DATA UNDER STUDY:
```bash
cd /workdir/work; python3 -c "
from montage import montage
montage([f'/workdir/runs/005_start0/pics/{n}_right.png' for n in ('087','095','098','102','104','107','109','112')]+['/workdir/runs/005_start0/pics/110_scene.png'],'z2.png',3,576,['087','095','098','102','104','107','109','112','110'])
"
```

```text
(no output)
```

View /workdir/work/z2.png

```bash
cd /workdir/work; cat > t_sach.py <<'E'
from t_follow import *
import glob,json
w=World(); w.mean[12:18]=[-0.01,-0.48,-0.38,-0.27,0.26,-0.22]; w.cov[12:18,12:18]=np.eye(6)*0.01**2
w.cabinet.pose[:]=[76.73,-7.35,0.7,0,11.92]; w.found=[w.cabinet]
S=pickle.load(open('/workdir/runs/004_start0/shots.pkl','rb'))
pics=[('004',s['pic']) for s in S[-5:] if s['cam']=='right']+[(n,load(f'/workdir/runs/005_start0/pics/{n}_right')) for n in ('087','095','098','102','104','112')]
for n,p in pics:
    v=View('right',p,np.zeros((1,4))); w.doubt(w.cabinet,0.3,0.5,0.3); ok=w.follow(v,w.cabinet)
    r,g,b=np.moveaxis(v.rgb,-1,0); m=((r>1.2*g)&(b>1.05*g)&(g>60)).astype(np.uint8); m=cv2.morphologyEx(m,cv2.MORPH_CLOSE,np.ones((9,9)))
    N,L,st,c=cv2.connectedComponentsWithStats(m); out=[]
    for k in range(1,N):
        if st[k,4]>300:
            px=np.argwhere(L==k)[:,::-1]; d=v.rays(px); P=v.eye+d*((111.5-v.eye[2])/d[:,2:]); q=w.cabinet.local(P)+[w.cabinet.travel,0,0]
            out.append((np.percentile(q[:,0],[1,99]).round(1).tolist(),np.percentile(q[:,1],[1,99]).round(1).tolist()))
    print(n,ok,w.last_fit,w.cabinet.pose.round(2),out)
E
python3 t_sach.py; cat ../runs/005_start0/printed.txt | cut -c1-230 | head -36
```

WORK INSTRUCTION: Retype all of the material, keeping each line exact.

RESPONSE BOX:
```bash
cd /workdir/work; python3 -c "
from montage import montage
montage([f'/workdir/runs/005_start0/pics/{n}_right.png' for n in ('087','095','098','102','104','107','109','112')]+['/workdir/runs/005_start0/pics/110_scene.png'],'z2.png',3,576,['087','095','098','102','104','107','109','112','110'])
"
```

```text
(no output)
```

View /workdir/work/z2.png

```bash
cd /workdir/work; cat > t_sach.py <<'E'
from t_follow import *
import glob,json
w=World(); w.mean[12:18]=[-0.01,-0.48,-0.38,-0.27,0.26,-0.22]; w.cov[12:18,12:18]=np.eye(6)*0.01**2
w.cabinet.pose[:]=[76.73,-7.35,0.7,0,11.92]; w.found=[w.cabinet]
S=pickle.load(open('/workdir/runs/004_start0/shots.pkl','rb'))
pics=[('004',s['pic']) for s in S[-5:] if s['cam']=='right']+[(n,load(f'/workdir/runs/005_start0/pics/{n}_right')) for n in ('087','095','098','102','104','112')]
for n,p in pics:
    v=View('right',p,np.zeros((1,4))); w.doubt(w.cabinet,0.3,0.5,0.3); ok=w.follow(v,w.cabinet)
    r,g,b=np.moveaxis(v.rgb,-1,0); m=((r>1.2*g)&(b>1.05*g)&(g>60)).astype(np.uint8); m=cv2.morphologyEx(m,cv2.MORPH_CLOSE,np.ones((9,9)))
    N,L,st,c=cv2.connectedComponentsWithStats(m); out=[]
    for k in range(1,N):
        if st[k,4]>300:
            px=np.argwhere(L==k)[:,::-1]; d=v.rays(px); P=v.eye+d*((111.5-v.eye[2])/d[:,2:]); q=w.cabinet.local(P)+[w.cabinet.travel,0,0]
            out.append((np.percentile(q[:,0],[1,99]).round(1).tolist(),np.percentile(q[:,1],[1,99]).round(1).tolist()))
    print(n,ok,w.last_fit,w.cabinet.pose.round(2),out)
E
python3 t_sach.py; cat ../runs/005_start0/printed.txt | cut -c1-230 | head -36
```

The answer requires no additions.